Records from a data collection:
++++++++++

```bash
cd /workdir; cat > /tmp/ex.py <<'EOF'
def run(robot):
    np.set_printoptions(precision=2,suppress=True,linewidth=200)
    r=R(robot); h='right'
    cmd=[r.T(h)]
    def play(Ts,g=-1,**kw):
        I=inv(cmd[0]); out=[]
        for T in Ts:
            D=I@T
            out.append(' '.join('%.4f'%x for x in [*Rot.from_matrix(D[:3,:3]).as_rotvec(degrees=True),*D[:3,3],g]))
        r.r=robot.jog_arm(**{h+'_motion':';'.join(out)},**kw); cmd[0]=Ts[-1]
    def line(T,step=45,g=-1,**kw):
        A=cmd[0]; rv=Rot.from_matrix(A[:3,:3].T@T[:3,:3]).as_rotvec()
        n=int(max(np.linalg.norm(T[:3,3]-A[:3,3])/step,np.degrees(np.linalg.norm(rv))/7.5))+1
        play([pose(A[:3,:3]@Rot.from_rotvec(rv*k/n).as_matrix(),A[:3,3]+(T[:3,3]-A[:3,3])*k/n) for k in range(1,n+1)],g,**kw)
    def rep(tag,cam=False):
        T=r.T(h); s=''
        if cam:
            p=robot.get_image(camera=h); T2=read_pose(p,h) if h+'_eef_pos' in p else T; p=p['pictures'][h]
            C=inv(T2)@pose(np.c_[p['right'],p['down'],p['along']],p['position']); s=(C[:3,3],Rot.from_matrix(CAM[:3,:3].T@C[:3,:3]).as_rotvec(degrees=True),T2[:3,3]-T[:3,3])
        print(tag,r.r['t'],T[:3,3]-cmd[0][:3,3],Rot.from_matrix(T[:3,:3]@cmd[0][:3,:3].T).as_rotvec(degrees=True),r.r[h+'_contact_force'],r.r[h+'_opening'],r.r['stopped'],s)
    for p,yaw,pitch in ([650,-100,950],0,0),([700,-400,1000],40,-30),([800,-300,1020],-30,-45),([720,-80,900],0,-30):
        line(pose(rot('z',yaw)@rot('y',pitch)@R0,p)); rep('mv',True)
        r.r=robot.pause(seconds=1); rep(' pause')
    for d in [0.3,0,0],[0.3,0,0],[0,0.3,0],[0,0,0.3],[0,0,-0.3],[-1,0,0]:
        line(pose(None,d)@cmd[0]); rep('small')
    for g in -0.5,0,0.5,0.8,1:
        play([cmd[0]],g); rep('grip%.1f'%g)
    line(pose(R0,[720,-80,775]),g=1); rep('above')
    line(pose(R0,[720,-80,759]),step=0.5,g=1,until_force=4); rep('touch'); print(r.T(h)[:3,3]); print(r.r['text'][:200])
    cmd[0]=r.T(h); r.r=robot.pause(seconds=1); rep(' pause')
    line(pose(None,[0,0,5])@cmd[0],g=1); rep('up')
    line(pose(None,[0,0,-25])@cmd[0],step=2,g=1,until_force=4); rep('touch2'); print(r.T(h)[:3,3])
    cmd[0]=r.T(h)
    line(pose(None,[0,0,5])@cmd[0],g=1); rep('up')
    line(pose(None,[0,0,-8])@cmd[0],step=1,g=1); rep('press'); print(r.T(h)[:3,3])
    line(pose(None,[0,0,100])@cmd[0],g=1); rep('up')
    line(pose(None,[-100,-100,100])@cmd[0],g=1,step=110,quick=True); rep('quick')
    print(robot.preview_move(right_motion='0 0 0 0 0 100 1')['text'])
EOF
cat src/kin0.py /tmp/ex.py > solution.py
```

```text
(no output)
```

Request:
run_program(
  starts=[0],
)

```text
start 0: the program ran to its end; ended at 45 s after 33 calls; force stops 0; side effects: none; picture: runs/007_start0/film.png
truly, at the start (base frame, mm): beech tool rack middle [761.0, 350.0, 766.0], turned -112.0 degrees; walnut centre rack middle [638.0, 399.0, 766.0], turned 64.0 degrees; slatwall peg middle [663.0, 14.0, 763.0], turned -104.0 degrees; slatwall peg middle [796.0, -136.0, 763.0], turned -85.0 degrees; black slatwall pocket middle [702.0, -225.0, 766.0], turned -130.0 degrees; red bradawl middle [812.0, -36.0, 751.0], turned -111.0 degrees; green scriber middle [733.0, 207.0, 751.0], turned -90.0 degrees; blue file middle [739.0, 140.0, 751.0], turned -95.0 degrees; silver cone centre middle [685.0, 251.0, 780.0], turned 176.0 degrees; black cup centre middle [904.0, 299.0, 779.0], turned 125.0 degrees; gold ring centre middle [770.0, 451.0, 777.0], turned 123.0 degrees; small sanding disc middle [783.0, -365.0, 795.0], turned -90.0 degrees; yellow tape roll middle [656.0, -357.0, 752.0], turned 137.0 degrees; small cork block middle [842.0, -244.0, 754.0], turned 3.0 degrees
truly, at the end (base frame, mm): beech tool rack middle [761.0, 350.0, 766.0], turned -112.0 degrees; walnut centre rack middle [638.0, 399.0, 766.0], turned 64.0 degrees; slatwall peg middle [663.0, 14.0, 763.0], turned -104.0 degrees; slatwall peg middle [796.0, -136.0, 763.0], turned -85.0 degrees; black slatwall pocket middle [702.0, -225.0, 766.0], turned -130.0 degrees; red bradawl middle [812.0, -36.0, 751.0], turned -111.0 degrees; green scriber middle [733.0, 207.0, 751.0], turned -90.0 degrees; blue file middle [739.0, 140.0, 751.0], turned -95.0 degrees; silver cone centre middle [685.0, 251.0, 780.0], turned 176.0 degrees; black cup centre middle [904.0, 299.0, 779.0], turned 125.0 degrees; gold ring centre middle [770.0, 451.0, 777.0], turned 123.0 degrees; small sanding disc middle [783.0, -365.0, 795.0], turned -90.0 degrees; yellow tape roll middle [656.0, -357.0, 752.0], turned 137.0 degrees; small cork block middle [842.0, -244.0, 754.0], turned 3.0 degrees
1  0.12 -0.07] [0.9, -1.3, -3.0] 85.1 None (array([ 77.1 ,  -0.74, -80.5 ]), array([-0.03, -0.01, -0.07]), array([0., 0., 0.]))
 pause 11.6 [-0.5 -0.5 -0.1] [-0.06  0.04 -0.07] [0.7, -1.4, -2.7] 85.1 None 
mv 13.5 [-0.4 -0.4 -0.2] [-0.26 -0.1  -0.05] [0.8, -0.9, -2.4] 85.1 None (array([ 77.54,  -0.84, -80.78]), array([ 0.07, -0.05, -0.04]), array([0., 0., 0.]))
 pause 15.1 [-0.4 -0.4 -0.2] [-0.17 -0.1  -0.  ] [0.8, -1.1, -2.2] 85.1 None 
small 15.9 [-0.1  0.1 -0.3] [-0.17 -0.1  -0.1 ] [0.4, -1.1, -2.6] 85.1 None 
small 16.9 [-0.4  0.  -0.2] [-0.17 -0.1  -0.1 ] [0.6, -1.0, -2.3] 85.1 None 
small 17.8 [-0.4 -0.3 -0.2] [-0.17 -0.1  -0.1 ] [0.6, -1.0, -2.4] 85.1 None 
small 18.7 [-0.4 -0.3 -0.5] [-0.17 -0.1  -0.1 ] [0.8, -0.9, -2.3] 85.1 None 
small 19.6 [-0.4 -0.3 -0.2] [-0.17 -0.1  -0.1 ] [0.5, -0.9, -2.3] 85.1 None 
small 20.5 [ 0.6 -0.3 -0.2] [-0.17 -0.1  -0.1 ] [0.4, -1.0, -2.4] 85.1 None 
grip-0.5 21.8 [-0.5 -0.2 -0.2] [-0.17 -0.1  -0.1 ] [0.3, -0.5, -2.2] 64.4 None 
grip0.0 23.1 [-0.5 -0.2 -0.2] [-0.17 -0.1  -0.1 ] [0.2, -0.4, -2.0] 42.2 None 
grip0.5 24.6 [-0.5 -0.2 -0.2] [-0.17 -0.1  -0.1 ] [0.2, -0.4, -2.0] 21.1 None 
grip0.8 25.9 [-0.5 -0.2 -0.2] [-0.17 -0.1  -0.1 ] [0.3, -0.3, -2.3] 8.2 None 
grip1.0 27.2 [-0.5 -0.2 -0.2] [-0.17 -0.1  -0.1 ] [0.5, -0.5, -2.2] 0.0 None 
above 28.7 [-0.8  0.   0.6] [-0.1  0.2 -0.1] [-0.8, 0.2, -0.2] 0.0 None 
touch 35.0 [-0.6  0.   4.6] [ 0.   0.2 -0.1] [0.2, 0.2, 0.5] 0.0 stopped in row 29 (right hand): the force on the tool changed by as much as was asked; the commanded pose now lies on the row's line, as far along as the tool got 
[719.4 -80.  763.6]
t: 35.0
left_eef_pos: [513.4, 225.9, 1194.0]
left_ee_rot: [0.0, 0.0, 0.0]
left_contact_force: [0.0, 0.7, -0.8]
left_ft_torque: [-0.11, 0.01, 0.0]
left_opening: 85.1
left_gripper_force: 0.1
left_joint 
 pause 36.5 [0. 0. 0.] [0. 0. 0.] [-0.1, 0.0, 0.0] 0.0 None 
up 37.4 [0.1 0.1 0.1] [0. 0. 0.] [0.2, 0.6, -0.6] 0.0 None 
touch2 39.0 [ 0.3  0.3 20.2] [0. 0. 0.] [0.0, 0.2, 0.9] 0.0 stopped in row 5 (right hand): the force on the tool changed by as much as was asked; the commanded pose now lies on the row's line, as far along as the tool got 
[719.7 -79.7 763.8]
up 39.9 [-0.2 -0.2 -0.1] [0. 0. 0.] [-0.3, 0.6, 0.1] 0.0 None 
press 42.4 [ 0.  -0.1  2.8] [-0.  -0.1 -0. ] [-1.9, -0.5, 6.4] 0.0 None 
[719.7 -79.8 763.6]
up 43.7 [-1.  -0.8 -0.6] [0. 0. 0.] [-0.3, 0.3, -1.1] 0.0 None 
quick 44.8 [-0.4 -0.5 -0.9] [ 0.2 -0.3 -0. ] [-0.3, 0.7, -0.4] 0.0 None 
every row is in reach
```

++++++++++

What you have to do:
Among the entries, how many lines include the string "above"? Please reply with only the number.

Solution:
2